HPItv
- HPItv logo
- Country: Canada
- Broadcast area: National
- Headquarters: Toronto, Ontario

Programming
- Picture format: 480i (SDTV)

Ownership
- Owner: Woodbine Entertainment Group

History
- Launched: September 2001
- Former names: The Racing Network Canada (2001-2005)

Links
- Website: HPItv

= HPItv =

Canadian television channel

HPItv (Horseplayer Interactive Television) is a Canadian English language Category B specialty network owned by Woodbine Entertainment Group. HPItv broadcasts thoroughbred, standardbred, and harness racing events and related programming.

==Channels and content==
HPItv consists of 4 multiplex channels:

- HPItv is the network's flagship feed. It features thoroughbred and harness racing from up to four tracks at a time in a quad-split screen format.
- HPItv Canada provides daily live coverage of primarily Canadian racetracks.
- HPItv International provides daily live coverage from primarily U.S. racetracks. International also features Great Britain & Ireland in the mornings and Australia & Hong Kong in the evening and some overnight.
- HPItv West provides daily live coverage from primarily Western racetracks in Canada and the United States.

==History==

Only logo as TRN

In November 2000, a joint venture between The Ontario Jockey Club (90%) and BCE Media (10%) called the Ontario Jockey Club (Partnership), was granted approval by the Canadian Radio-television and Telecommunications Commission (CRTC) to launch a television channel called The Racing Network Canada, described as "a national English-language Category 2 specialty television service dedicated to Canadian and international horse racing and horse racing related programming, including live races, related commentary, odds, replays, and results."

Logo used from 2005 to 2008

Prior to the channel's launch, in September 2001, the Ontario Jockey Club changed its name to Woodbine Entertainment Group and purchased BCE Media's shares in the service.

Later that same month, the channel was launched as The Racing Network Canada (TRN) with four multiplex channels— three devoted to live matches (Live Horse Racing Channel, Full Card Favourites - 1, and Full Card Favourites - 2) and one displaying pool odds, probables and results (Live Canadian Odds Channel). In 2004, TRN launched a fifth channel, TRN West.

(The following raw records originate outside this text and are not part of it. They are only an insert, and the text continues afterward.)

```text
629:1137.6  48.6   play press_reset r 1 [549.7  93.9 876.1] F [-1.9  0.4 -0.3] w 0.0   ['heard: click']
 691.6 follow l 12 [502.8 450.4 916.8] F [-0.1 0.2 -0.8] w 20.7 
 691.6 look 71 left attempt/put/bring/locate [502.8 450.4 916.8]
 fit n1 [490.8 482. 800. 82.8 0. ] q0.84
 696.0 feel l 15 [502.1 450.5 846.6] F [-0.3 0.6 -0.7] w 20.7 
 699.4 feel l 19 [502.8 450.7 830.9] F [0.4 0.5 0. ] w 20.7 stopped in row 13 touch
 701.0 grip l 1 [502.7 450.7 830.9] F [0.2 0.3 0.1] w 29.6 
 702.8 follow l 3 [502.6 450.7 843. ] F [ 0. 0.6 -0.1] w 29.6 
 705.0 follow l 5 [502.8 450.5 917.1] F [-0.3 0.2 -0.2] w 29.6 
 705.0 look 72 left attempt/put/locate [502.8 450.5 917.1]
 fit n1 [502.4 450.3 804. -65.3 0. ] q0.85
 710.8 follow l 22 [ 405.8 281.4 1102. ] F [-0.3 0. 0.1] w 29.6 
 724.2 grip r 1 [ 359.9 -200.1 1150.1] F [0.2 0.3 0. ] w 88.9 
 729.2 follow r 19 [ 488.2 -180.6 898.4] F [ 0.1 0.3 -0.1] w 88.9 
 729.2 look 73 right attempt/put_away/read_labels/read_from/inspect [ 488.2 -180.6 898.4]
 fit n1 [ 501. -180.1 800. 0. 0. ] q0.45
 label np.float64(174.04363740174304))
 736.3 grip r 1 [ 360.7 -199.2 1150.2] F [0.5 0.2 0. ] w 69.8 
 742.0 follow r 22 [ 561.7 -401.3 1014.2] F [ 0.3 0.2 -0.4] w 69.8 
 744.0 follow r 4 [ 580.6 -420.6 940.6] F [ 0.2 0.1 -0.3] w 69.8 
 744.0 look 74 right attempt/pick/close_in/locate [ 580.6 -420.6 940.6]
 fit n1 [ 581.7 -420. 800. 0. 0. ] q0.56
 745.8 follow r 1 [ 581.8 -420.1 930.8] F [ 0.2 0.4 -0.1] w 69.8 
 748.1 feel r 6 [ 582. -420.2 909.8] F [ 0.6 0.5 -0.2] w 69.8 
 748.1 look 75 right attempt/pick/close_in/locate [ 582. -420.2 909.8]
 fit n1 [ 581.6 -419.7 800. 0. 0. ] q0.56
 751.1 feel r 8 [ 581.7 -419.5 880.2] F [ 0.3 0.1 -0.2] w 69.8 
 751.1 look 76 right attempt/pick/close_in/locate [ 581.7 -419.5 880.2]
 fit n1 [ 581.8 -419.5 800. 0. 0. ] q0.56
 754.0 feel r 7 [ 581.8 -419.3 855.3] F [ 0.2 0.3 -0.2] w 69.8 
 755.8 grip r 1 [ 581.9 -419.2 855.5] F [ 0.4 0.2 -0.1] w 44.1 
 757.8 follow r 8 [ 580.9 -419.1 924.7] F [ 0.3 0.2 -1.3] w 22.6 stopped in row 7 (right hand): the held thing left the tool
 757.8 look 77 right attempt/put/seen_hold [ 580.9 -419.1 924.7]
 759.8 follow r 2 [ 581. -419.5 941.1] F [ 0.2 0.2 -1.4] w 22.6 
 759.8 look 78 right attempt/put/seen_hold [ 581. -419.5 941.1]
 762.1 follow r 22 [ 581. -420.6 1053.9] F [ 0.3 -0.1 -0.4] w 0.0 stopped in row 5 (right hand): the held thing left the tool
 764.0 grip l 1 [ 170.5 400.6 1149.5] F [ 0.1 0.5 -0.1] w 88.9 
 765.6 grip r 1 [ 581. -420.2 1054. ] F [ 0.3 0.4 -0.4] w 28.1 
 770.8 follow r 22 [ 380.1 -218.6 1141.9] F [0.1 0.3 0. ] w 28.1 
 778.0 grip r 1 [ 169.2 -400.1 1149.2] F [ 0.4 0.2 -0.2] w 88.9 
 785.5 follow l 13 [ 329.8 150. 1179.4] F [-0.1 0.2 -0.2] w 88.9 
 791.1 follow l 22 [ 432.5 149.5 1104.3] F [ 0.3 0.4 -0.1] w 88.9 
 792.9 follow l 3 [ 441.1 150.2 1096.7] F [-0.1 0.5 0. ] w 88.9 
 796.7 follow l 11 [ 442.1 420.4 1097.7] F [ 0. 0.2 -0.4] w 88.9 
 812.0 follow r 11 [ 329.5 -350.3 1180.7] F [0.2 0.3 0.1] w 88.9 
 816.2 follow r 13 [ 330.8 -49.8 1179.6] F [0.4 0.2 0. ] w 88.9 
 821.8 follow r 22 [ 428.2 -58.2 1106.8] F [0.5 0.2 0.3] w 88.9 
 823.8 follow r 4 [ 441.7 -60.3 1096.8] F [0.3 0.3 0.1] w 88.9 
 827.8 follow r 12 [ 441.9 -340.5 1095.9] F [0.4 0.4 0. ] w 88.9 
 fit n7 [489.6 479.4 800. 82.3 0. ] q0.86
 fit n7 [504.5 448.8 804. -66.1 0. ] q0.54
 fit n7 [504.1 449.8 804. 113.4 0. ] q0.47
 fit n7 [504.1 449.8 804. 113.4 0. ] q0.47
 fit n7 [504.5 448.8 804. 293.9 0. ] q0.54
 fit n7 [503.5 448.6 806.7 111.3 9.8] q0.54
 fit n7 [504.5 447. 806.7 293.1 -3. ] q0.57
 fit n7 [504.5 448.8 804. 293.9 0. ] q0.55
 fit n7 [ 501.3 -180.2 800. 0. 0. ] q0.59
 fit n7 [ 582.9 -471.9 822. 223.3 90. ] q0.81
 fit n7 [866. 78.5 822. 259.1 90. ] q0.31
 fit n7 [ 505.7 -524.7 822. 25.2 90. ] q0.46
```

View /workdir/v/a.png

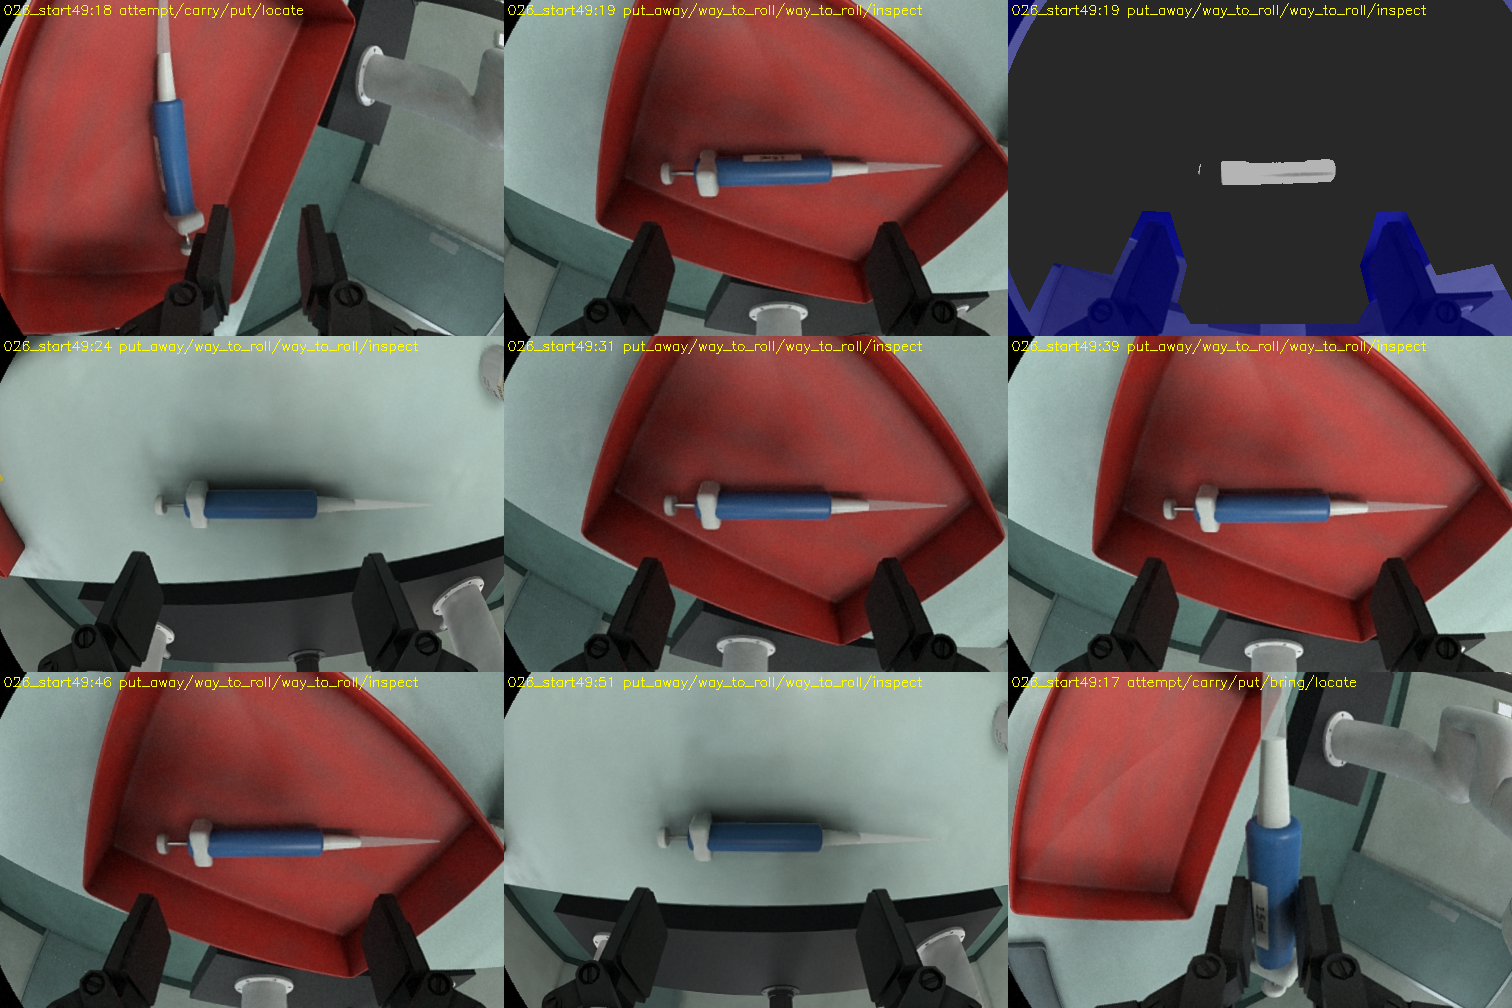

In March 2005, TRN was rebranded HPItv to align it with Woodbine's online and telephone wagering service, HorsePlayer Interactive (HPI).

Logo from 2008 to 2015

On January 11, 2017, Woodbine Entertainment Group announced that it would shutter the service on April 11, 2017, due to diminishing subscribers and rising production costs. The main channel was to continue to operate with a lighter track load until the scheduled closing date, and on minimal staff. Despite the intended closure of the channel, the HPItv Canada, HPItv International, and HPItv West feeds, which operate under a pay-per-view (PPV) licence agreement, would continue to be offered to television service providers. On February 27, 2017, Woodbine Entertainment Group announced that it was reversing its decision to discontinue the service, citing feedback from horseplayers and racing fans. Despite not shuttering the service entirely, only the HPItv Odds channel would be shuttered on May 1, 2017, while the flagship channel, HPItv, would remain on the air in a revised format which launched on March 1, 2017, whereby the live feed of up to four tracks will be displayed simultaneously on a new quad-split screen format throughout the racing day and evening. This eliminated the need for the staff running the original channel that switched between tracks throughout the day. The 3 remaining PPV channels would remain on air displaying one track at a time, as was always the format.